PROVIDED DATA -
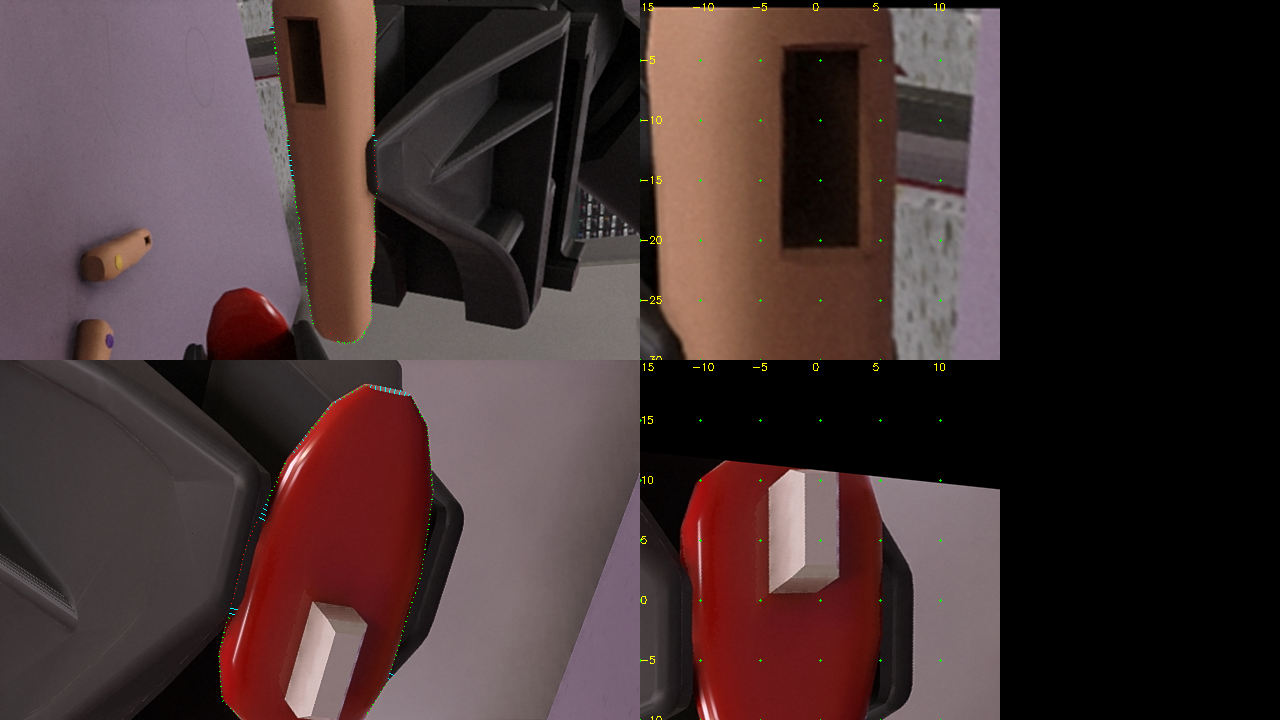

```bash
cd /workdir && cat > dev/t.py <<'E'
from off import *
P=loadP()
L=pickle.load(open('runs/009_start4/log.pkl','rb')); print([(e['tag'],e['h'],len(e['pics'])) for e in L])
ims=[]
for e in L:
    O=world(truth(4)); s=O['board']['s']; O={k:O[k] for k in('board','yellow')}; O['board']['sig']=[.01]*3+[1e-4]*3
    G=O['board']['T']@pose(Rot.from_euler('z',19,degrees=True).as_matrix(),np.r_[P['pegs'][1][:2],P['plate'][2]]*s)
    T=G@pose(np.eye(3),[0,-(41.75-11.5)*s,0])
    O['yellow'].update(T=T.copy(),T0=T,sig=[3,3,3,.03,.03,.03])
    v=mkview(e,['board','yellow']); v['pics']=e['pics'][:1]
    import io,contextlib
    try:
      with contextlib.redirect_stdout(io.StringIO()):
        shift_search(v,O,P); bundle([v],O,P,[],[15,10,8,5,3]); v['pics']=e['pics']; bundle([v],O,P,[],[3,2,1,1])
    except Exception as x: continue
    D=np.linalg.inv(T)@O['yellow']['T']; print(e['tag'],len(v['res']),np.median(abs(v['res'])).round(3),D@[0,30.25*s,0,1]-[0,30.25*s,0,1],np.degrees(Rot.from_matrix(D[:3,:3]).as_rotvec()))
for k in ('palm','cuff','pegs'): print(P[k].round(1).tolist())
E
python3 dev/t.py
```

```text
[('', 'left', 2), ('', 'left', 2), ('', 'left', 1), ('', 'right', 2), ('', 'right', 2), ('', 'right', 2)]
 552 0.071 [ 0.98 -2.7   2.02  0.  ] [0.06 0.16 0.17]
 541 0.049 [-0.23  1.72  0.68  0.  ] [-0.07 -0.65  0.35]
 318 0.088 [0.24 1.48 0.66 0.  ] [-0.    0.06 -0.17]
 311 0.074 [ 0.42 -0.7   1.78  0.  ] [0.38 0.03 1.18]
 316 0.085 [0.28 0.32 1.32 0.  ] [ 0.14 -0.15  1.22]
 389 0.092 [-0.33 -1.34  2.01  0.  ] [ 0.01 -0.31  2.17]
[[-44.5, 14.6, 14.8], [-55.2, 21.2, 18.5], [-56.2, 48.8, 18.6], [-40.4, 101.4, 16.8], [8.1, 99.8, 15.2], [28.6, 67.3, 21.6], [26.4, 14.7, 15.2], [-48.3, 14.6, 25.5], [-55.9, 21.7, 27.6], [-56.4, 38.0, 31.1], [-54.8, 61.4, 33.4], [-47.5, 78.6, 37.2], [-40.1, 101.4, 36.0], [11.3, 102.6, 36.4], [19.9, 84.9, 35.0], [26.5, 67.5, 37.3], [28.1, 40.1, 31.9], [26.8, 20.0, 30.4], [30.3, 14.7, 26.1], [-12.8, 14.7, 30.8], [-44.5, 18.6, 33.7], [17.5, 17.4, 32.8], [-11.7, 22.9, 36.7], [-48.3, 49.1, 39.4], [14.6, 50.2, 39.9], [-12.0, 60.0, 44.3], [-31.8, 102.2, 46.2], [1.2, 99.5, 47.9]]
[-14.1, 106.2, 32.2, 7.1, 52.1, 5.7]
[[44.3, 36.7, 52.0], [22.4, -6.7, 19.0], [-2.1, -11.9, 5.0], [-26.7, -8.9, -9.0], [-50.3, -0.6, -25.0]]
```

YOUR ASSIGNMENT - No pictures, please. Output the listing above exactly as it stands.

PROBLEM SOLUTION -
```bash
cd /workdir && cat > dev/t.py <<'E'
from off import *
P=loadP()
L=pickle.load(open('runs/009_start4/log.pkl','rb')); print([(e['tag'],e['h'],len(e['pics'])) for e in L])
ims=[]
for e in L:
    O=world(truth(4)); s=O['board']['s']; O={k:O[k] for k in('board','yellow')}; O['board']['sig']=[.01]*3+[1e-4]*3
    G=O['board']['T']@pose(Rot.from_euler('z',19,degrees=True).as_matrix(),np.r_[P['pegs'][1][:2],P['plate'][2]]*s)
    T=G@pose(np.eye(3),[0,-(41.75-11.5)*s,0])
    O['yellow'].update(T=T.copy(),T0=T,sig=[3,3,3,.03,.03,.03])
    v=mkview(e,['board','yellow']); v['pics']=e['pics'][:1]
    import io,contextlib
    try:
      with contextlib.redirect_stdout(io.StringIO()):
        shift_search(v,O,P); bundle([v],O,P,[],[15,10,8,5,3]); v['pics']=e['pics']; bundle([v],O,P,[],[3,2,1,1])
    except Exception as x: continue
    D=np.linalg.inv(T)@O['yellow']['T']; print(e['tag'],len(v['res']),np.median(abs(v['res'])).round(3),D@[0,30.25*s,0,1]-[0,30.25*s,0,1],np.degrees(Rot.from_matrix(D[:3,:3]).as_rotvec()))
for k in ('palm','cuff','pegs'): print(P[k].round(1).tolist())
E
python3 dev/t.py
```

```text
[('', 'left', 2), ('', 'left', 2), ('', 'left', 1), ('', 'right', 2), ('', 'right', 2), ('', 'right', 2)]
 552 0.071 [ 0.98 -2.7   2.02  0.  ] [0.06 0.16 0.17]
 541 0.049 [-0.23  1.72  0.68  0.  ] [-0.07 -0.65  0.35]
 318 0.088 [0.24 1.48 0.66 0.  ] [-0.    0.06 -0.17]
 311 0.074 [ 0.42 -0.7   1.78  0.  ] [0.38 0.03 1.18]
 316 0.085 [0.28 0.32 1.32 0.  ] [ 0.14 -0.15  1.22]
 389 0.092 [-0.33 -1.34  2.01  0.  ] [ 0.01 -0.31  2.17]
[[-44.5, 14.6, 14.8], [-55.2, 21.2, 18.5], [-56.2, 48.8, 18.6], [-40.4, 101.4, 16.8], [8.1, 99.8, 15.2], [28.6, 67.3, 21.6], [26.4, 14.7, 15.2], [-48.3, 14.6, 25.5], [-55.9, 21.7, 27.6], [-56.4, 38.0, 31.1], [-54.8, 61.4, 33.4], [-47.5, 78.6, 37.2], [-40.1, 101.4, 36.0], [11.3, 102.6, 36.4], [19.9, 84.9, 35.0], [26.5, 67.5, 37.3], [28.1, 40.1, 31.9], [26.8, 20.0, 30.4], [30.3, 14.7, 26.1], [-12.8, 14.7, 30.8], [-44.5, 18.6, 33.7], [17.5, 17.4, 32.8], [-11.7, 22.9, 36.7], [-48.3, 49.1, 39.4], [14.6, 50.2, 39.9], [-12.0, 60.0, 44.3], [-31.8, 102.2, 46.2], [1.2, 99.5, 47.9]]
[-14.1, 106.2, 32.2, 7.1, 52.1, 5.7]
[[44.3, 36.7, 52.0], [22.4, -6.7, 19.0], [-2.1, -11.9, 5.0], [-26.7, -8.9, -9.0], [-50.3, -0.6, -25.0]]
```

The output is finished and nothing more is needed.